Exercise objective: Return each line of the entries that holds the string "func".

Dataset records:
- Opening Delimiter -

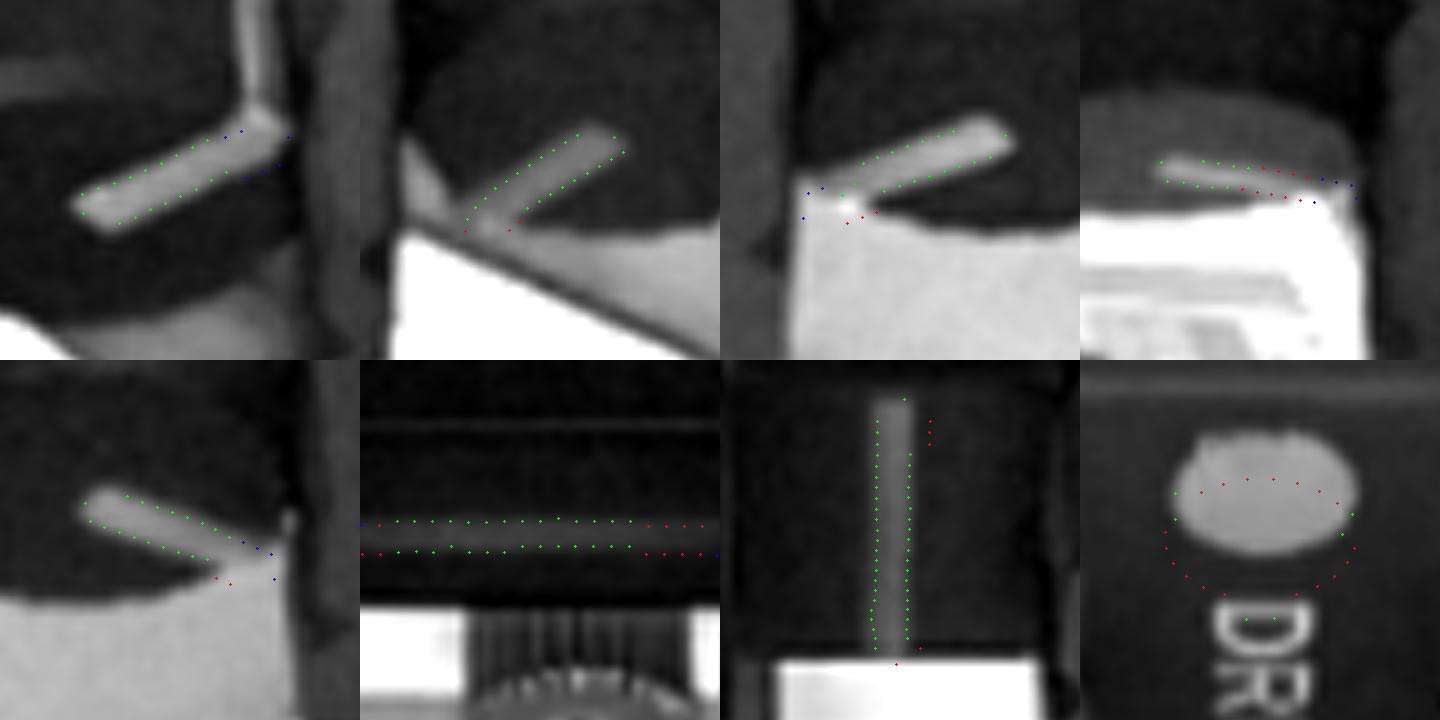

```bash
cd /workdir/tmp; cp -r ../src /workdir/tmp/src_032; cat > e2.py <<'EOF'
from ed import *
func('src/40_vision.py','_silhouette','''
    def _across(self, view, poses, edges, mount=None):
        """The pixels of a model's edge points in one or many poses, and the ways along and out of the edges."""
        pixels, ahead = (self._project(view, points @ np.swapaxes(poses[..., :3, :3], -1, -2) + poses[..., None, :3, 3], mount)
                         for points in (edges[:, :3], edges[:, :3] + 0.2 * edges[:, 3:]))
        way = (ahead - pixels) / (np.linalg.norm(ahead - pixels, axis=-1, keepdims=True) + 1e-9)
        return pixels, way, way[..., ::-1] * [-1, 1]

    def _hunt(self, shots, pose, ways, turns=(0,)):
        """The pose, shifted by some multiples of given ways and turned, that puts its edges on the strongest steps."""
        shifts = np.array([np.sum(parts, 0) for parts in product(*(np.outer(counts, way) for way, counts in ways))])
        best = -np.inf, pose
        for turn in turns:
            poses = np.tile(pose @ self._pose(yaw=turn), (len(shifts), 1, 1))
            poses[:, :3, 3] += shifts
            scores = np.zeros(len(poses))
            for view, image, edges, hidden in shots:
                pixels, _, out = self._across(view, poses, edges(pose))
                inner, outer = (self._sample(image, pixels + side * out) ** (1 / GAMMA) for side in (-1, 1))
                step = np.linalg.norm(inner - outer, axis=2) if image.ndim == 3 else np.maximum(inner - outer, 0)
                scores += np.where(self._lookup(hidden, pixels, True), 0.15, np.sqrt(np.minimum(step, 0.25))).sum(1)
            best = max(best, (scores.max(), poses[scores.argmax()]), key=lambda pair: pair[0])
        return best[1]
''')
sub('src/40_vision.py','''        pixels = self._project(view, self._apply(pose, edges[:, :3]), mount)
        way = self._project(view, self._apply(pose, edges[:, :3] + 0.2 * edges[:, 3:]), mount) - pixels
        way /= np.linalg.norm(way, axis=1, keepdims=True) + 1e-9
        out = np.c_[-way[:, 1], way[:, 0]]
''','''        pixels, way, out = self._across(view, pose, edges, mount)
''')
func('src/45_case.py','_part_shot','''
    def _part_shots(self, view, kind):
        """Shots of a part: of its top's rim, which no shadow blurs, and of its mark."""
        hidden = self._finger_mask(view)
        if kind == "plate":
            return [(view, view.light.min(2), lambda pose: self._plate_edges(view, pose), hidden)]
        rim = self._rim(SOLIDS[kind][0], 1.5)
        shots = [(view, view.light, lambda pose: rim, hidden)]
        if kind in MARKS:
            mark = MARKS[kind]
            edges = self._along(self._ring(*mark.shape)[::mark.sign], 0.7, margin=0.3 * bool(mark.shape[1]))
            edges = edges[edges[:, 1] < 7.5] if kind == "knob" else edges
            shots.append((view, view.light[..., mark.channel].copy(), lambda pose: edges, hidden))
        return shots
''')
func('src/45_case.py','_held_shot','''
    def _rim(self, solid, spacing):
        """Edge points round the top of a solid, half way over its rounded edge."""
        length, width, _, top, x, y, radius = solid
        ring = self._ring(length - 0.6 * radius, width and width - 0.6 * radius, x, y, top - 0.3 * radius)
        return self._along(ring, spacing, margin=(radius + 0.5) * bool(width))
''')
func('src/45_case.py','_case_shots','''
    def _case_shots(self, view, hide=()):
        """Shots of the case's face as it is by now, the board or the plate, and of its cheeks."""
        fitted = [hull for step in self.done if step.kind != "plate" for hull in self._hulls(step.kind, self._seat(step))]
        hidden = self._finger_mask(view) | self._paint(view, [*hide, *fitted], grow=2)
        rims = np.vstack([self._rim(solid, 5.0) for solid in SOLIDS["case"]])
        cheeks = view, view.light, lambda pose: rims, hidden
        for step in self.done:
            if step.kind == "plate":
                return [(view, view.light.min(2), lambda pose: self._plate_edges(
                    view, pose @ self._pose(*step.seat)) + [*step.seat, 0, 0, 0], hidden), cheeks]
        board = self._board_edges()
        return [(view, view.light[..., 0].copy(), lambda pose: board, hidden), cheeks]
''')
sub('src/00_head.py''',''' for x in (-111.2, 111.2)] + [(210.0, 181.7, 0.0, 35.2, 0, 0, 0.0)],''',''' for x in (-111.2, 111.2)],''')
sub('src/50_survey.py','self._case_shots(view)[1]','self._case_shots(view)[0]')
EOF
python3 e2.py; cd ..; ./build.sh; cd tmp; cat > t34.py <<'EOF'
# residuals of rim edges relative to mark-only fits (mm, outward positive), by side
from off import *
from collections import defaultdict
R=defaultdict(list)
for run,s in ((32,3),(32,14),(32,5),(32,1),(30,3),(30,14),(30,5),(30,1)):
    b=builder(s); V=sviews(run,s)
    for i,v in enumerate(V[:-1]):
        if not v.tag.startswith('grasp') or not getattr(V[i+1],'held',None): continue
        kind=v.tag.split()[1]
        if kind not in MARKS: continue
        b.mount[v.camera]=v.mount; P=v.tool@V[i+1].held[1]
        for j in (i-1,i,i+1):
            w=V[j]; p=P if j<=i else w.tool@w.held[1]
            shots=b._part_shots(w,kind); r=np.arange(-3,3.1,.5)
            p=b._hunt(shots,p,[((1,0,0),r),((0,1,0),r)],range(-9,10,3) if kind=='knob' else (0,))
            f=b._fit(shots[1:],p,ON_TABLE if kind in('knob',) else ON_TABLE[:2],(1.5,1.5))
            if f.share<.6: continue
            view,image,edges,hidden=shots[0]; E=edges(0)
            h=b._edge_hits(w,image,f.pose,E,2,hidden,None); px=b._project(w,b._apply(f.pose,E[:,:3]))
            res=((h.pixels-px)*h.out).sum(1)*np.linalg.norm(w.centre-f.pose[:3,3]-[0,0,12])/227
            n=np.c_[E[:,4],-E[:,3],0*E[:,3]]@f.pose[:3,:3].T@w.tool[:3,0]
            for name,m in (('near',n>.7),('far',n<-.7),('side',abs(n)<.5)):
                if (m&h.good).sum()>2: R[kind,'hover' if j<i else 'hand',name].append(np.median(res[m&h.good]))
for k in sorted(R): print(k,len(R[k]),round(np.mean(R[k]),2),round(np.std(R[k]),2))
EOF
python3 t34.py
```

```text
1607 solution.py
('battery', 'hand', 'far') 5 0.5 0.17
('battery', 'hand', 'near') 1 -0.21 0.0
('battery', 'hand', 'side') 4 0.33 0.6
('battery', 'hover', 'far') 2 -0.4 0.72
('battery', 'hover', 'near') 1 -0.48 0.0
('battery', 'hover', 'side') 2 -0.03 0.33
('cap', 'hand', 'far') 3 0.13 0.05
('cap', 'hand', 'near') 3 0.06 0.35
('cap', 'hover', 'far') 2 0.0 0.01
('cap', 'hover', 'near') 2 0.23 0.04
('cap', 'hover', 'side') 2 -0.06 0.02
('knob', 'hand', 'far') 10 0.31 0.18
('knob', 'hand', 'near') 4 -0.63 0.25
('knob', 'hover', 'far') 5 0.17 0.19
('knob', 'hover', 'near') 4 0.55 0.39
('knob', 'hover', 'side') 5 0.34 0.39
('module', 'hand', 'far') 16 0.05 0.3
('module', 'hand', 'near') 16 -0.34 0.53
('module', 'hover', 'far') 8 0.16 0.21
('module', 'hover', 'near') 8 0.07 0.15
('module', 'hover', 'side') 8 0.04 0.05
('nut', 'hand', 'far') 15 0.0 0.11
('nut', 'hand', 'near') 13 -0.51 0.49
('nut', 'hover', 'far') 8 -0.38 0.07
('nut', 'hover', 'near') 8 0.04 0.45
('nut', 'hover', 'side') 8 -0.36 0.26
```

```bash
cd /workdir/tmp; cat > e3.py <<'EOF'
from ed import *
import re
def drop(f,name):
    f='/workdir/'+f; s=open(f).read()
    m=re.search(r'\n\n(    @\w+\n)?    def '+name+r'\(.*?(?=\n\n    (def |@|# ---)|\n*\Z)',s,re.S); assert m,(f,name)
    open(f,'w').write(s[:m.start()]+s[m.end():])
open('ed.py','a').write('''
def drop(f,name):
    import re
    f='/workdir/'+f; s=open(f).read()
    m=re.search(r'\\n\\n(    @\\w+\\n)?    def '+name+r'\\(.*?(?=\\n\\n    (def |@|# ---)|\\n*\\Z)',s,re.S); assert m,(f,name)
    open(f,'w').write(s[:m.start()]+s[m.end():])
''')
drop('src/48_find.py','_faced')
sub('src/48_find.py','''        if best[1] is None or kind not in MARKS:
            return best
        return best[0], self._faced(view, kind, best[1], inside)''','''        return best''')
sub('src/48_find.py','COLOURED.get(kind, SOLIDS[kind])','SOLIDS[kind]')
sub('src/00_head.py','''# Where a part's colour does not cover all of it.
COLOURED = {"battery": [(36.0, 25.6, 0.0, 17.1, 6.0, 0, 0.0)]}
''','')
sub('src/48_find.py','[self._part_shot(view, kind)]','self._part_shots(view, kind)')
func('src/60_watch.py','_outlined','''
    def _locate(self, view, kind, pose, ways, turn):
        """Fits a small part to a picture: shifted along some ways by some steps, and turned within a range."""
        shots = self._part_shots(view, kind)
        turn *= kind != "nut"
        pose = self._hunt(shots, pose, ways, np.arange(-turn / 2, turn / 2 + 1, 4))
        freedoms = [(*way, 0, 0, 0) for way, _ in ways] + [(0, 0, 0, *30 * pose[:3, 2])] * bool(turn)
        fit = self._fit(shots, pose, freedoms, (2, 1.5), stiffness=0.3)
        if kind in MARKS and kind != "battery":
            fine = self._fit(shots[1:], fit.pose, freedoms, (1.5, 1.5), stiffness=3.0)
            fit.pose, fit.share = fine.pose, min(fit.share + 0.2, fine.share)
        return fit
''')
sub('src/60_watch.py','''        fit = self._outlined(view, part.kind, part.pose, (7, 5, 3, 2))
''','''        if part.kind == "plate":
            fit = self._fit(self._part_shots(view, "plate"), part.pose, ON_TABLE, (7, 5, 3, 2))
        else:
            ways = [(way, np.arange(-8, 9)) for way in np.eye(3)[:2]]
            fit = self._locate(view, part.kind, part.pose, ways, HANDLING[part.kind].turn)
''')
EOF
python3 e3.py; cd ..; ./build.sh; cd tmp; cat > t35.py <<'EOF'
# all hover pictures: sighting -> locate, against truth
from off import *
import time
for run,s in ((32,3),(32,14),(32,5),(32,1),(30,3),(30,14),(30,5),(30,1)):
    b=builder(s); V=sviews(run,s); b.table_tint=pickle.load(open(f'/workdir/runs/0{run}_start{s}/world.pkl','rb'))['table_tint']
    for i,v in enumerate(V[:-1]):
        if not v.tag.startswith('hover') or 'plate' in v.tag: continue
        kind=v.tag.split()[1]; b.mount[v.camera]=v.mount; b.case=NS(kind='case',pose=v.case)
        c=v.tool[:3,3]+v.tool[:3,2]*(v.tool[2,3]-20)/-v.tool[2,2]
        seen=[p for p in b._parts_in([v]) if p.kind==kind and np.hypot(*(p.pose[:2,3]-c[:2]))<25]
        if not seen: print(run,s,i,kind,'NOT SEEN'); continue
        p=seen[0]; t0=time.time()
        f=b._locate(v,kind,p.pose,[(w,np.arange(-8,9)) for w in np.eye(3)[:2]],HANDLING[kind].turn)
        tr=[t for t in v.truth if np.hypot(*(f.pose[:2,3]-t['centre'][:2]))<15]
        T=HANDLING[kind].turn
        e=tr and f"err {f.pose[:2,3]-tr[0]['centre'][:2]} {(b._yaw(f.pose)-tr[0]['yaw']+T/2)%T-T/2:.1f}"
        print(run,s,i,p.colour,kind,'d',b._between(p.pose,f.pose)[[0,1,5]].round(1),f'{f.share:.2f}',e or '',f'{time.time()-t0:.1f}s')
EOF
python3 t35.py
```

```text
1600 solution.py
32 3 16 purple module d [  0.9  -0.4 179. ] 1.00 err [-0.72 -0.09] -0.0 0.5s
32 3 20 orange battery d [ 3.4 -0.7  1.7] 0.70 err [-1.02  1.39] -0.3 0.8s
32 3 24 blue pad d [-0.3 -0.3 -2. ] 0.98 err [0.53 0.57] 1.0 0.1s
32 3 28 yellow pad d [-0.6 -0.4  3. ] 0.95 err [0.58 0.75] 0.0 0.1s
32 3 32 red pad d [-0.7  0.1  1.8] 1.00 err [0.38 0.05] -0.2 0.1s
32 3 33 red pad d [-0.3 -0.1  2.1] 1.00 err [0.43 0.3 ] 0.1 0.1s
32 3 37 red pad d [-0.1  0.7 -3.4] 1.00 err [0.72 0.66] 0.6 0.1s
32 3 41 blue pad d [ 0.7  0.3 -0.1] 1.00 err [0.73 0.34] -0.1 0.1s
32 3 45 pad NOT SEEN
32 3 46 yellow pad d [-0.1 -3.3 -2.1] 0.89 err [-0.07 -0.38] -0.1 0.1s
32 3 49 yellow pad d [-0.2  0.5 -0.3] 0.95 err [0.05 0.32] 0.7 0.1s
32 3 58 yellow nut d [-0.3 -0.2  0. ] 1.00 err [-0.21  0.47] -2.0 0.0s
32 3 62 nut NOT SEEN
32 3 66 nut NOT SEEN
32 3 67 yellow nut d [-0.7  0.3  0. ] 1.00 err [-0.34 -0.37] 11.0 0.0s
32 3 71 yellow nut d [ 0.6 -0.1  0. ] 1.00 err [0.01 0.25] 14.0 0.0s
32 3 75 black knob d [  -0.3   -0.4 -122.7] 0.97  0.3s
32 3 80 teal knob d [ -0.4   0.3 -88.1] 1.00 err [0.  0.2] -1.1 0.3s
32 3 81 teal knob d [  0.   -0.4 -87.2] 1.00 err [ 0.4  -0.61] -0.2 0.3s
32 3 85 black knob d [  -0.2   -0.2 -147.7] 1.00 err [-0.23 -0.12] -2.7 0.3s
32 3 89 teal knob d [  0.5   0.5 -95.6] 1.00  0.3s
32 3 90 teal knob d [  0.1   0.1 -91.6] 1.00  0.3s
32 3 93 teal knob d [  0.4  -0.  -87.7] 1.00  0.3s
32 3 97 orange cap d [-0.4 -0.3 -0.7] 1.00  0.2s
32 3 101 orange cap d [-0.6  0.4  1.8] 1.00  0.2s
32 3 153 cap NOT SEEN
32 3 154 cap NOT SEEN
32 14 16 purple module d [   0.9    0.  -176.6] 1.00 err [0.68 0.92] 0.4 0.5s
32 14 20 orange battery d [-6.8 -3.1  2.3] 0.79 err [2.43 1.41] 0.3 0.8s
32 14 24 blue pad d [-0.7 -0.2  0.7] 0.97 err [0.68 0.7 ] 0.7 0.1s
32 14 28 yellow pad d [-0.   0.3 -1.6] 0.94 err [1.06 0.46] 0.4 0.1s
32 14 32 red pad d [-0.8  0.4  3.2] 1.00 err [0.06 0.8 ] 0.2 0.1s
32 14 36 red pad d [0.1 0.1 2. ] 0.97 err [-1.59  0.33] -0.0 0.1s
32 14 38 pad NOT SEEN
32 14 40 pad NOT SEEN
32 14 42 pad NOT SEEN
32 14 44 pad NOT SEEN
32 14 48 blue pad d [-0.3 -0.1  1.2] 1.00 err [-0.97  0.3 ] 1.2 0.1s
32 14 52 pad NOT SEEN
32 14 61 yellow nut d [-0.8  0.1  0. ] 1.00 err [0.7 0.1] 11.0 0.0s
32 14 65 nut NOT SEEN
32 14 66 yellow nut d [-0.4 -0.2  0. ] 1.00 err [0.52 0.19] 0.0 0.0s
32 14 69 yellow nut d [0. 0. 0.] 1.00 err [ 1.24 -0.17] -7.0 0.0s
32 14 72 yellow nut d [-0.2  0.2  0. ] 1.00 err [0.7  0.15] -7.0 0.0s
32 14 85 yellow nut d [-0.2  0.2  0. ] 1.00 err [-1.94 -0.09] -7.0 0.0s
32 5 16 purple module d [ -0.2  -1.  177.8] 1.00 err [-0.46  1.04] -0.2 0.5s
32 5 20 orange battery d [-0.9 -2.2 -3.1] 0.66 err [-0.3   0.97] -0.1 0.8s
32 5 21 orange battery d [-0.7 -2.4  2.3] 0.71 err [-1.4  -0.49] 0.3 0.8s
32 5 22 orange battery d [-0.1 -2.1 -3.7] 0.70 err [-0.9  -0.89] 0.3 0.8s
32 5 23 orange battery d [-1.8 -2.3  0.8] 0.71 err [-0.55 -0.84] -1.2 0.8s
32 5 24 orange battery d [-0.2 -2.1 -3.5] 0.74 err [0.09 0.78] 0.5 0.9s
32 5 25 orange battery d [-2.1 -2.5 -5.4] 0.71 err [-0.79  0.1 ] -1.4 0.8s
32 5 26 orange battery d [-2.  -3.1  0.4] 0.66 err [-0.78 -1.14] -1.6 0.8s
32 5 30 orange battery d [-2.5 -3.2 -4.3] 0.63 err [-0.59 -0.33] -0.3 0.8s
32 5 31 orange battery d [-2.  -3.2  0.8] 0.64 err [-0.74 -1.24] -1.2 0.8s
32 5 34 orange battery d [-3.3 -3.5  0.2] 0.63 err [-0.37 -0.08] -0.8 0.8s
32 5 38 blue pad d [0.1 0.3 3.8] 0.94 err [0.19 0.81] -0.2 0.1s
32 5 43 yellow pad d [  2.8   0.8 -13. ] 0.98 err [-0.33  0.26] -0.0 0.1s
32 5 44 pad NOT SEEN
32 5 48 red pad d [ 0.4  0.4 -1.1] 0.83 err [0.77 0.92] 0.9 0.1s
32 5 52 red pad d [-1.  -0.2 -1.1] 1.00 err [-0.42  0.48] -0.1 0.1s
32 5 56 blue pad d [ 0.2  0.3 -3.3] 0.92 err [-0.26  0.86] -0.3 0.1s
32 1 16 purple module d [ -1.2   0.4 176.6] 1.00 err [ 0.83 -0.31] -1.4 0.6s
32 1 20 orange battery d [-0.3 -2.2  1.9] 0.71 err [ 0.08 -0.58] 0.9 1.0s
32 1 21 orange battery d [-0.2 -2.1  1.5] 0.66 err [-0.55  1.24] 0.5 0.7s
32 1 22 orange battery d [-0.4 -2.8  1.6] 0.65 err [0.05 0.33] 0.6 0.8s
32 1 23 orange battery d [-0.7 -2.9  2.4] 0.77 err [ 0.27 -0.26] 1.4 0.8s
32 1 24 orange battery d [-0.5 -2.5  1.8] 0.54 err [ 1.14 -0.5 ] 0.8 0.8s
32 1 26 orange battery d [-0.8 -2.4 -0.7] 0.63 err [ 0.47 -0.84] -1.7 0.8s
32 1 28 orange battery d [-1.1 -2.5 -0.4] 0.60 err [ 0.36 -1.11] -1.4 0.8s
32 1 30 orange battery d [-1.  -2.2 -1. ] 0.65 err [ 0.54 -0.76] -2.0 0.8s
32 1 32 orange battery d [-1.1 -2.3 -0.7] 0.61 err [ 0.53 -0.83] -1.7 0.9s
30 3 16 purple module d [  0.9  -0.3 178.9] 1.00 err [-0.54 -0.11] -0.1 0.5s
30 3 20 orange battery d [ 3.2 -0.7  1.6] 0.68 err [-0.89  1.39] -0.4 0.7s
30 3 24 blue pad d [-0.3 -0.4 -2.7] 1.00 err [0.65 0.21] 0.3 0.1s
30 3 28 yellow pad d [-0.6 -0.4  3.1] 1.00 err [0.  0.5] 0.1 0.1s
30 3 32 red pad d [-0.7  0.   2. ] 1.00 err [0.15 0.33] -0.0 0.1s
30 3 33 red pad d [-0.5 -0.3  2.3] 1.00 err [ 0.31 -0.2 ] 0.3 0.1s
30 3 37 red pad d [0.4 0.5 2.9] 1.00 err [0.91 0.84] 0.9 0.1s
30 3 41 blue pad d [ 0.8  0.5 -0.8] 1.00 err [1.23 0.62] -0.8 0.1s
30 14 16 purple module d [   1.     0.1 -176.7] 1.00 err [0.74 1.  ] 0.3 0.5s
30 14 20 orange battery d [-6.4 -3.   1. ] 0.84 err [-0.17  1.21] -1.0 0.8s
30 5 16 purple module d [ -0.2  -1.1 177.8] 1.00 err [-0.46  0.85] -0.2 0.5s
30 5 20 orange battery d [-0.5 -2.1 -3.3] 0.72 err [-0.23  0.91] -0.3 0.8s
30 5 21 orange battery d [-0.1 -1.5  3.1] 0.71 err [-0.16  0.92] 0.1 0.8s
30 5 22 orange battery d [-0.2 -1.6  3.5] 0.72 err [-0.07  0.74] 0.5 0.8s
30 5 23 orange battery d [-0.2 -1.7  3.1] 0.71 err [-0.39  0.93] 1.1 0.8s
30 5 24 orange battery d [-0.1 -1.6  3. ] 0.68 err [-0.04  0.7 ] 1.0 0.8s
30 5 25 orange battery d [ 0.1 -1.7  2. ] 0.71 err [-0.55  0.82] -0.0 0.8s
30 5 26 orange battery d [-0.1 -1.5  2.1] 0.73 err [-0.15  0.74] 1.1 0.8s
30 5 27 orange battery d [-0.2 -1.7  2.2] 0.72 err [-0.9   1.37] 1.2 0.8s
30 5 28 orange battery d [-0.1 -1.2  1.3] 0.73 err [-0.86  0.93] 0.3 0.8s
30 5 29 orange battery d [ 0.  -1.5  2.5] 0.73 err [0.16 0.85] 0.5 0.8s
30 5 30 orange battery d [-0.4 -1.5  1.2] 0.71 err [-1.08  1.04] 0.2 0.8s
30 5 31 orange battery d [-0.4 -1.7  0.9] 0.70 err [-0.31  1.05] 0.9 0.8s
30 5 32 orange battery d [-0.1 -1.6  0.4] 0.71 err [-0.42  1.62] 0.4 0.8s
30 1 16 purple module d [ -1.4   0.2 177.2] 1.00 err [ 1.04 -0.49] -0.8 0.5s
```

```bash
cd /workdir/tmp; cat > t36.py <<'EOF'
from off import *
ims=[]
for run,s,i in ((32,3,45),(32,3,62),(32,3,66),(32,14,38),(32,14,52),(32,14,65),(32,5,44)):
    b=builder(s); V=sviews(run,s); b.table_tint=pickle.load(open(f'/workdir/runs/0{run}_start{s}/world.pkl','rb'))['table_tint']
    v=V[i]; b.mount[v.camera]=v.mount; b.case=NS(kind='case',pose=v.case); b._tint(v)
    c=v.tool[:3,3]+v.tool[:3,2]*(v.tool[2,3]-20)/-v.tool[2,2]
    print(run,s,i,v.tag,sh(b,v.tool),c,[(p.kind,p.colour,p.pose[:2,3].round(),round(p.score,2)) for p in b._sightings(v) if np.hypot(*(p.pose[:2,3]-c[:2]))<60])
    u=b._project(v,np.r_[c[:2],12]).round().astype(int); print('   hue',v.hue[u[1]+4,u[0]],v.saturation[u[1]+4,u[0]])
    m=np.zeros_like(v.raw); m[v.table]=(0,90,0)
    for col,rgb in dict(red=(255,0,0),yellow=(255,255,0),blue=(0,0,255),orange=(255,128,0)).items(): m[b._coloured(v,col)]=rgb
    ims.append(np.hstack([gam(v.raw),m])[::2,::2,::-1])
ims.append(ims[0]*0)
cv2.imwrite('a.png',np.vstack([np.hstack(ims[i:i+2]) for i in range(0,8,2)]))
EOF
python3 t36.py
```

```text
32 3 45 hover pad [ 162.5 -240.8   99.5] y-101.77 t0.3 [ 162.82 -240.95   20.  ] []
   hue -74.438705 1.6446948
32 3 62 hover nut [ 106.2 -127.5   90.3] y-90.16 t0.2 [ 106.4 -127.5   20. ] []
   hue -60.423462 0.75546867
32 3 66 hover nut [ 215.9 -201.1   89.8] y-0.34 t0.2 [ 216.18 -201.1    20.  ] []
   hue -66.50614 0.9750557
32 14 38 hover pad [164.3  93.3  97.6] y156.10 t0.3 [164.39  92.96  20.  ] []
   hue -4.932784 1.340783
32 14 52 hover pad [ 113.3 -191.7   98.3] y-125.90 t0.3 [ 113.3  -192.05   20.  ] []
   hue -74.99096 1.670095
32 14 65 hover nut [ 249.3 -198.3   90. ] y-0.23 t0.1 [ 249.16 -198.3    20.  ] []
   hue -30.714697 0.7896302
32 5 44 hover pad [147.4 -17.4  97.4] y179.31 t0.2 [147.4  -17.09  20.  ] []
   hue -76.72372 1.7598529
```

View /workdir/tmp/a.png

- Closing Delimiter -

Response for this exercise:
func('src/40_vision.py','_silhouette','''
func('src/45_case.py','_part_shot','''
func('src/45_case.py','_held_shot','''
func('src/45_case.py','_case_shots','''
func('src/60_watch.py','_outlined','''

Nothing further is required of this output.